# Can a battery's open circuit voltage be measured without actually disconnecting the load?

Is there:

• a specific tool for it or
• a method for its calculation which includes the terminal voltage I'm actually in need of a method which would not require disrupting the circuit by removing the load for this calculation.
• Are you able to measure the drawn current, too? Sep 8 at 5:55
• If you do not disconnect all the loads then what you measure will not be the open-circuit voltage. Sep 8 at 6:02
• Do you know the load and can it be adjusted? I think if you can define 2 different load values, and measure the voltage across load at those 2 times, you can back calculate to get the OCV. Sep 8 at 6:08
• Here is a paper about a model of a lead acid battery: semanticscholar.org/paper/… Sep 8 at 7:10
• Here is a paper about a model of a lithium ion battery: intechopen.com/chapters/78501 Sep 8 at 7:13

Can a battery's open circuit voltage be measured without actually disconnecting the load?

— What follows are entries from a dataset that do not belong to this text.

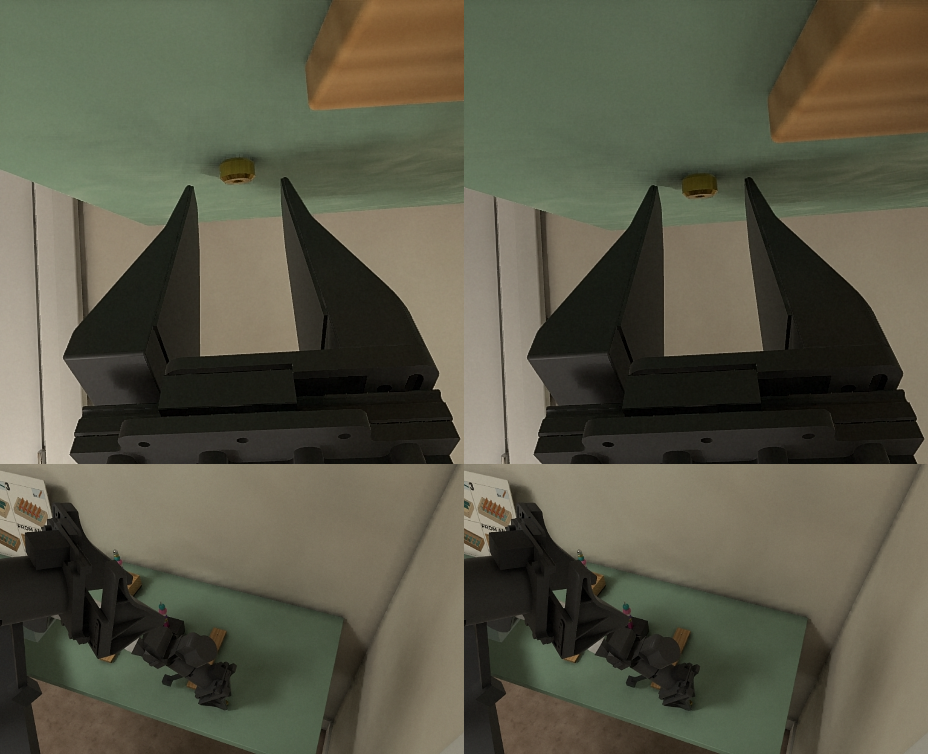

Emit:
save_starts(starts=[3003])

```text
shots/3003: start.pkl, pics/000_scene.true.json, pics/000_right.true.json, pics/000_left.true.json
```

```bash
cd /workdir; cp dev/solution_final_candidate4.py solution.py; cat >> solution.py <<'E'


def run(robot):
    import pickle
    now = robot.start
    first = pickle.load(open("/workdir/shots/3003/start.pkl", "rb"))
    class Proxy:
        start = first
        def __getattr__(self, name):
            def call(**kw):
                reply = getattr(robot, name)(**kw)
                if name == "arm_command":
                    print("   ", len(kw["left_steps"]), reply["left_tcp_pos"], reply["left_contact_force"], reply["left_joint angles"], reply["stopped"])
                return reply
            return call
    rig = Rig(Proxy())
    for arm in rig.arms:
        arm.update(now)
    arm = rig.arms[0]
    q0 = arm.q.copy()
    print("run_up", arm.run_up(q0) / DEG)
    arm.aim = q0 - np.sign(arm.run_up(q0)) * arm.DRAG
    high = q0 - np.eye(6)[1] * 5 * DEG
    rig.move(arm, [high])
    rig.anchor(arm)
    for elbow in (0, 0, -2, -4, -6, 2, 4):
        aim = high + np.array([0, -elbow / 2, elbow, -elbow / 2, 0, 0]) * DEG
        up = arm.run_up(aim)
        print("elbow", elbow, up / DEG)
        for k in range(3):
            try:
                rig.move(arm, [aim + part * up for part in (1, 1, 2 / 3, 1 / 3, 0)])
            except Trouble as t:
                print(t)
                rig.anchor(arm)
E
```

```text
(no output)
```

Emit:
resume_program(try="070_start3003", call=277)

It depends on what you mean by "disconnecting the load".

For instance, if you can temporarily provide load current from a charged capacitor, you can open circuit the battery and measure its voltage in a matter of a few milliseconds or less. This just needs a fairly trivial MOSFET switch and simple control circuit.

Over the small time period that the battery is disconnected from the load, there needs to be sufficient capacitance to "hold-up" the load's supply voltage. If that is acceptable then yes, it can be done.

So, if by not "disconnecting the load" you mean keeping the load powered then no problem. The capacitance value needs to be worked out based on load current and supply voltage range but, given that the normal supply is a battery (which will droop), you have a fair amount of flexibility in optimizing the capacitor value.

As an example, a 10,000 μF capacitor's terminal voltage will "droop" by only 100 mV when supplying a load current of 10 amps for 1 millisecond.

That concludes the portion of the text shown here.